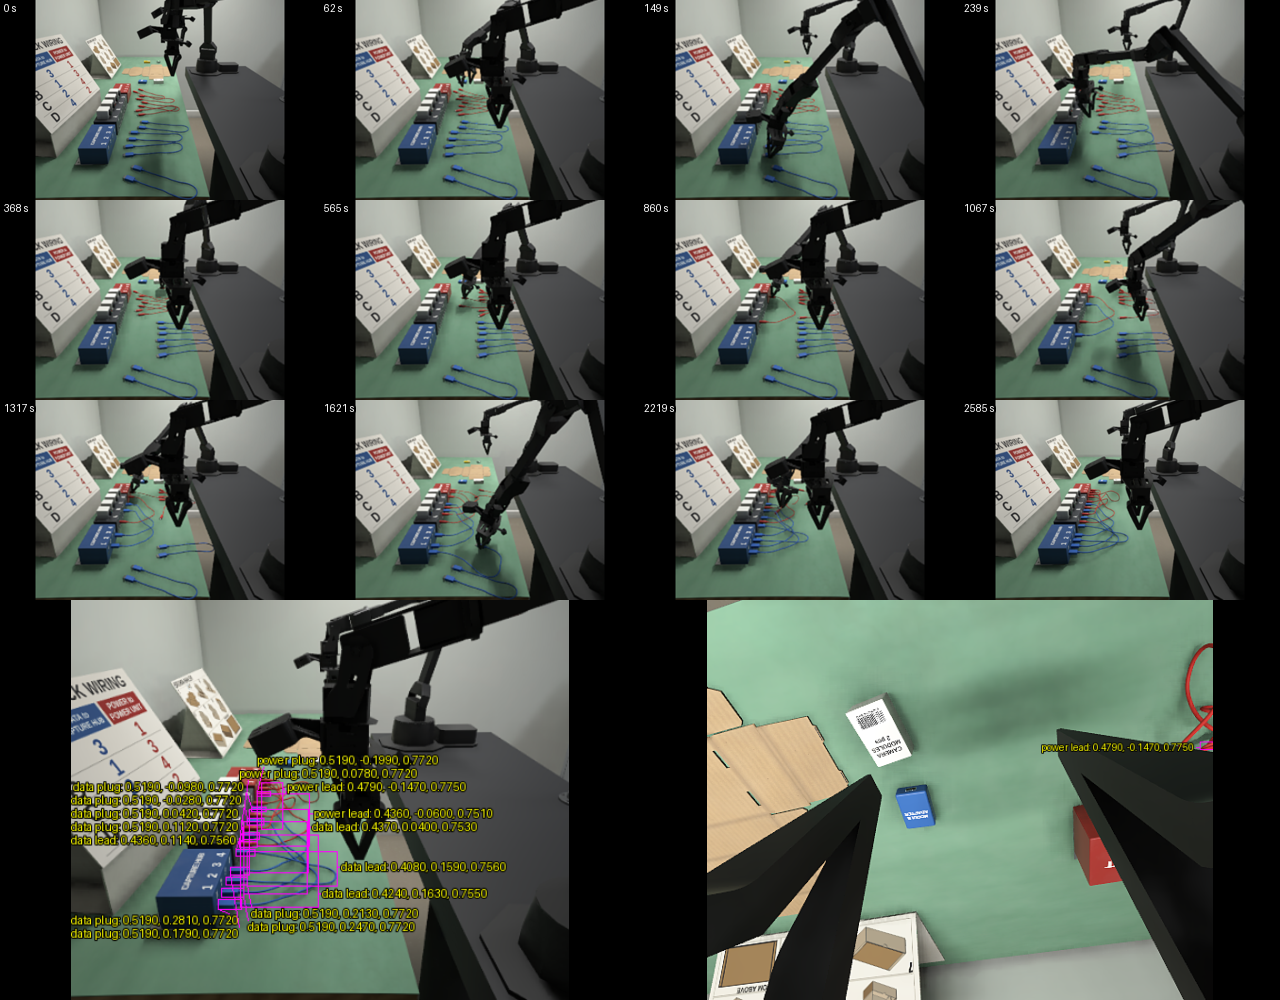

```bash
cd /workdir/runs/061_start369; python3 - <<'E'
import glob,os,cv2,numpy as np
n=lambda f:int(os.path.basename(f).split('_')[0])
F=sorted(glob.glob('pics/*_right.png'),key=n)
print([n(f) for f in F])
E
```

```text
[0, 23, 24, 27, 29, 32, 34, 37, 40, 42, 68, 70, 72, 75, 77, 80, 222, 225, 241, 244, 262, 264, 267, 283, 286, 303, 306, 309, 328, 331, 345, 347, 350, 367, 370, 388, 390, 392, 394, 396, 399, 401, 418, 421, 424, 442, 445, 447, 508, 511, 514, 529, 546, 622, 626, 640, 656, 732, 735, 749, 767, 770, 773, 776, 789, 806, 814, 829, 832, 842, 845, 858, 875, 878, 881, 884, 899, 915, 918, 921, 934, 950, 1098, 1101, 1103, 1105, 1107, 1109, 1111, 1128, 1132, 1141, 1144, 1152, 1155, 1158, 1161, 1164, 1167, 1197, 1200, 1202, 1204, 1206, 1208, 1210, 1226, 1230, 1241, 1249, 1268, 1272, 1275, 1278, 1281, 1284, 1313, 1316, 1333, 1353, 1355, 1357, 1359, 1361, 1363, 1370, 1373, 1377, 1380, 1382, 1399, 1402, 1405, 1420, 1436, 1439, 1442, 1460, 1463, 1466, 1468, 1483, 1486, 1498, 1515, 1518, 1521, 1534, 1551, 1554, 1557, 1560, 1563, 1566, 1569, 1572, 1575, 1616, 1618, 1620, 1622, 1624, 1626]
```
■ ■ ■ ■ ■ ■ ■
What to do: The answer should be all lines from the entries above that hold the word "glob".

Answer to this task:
import glob,os,cv2,numpy as np
F=sorted(glob.glob('pics/*_right.png'),key=n)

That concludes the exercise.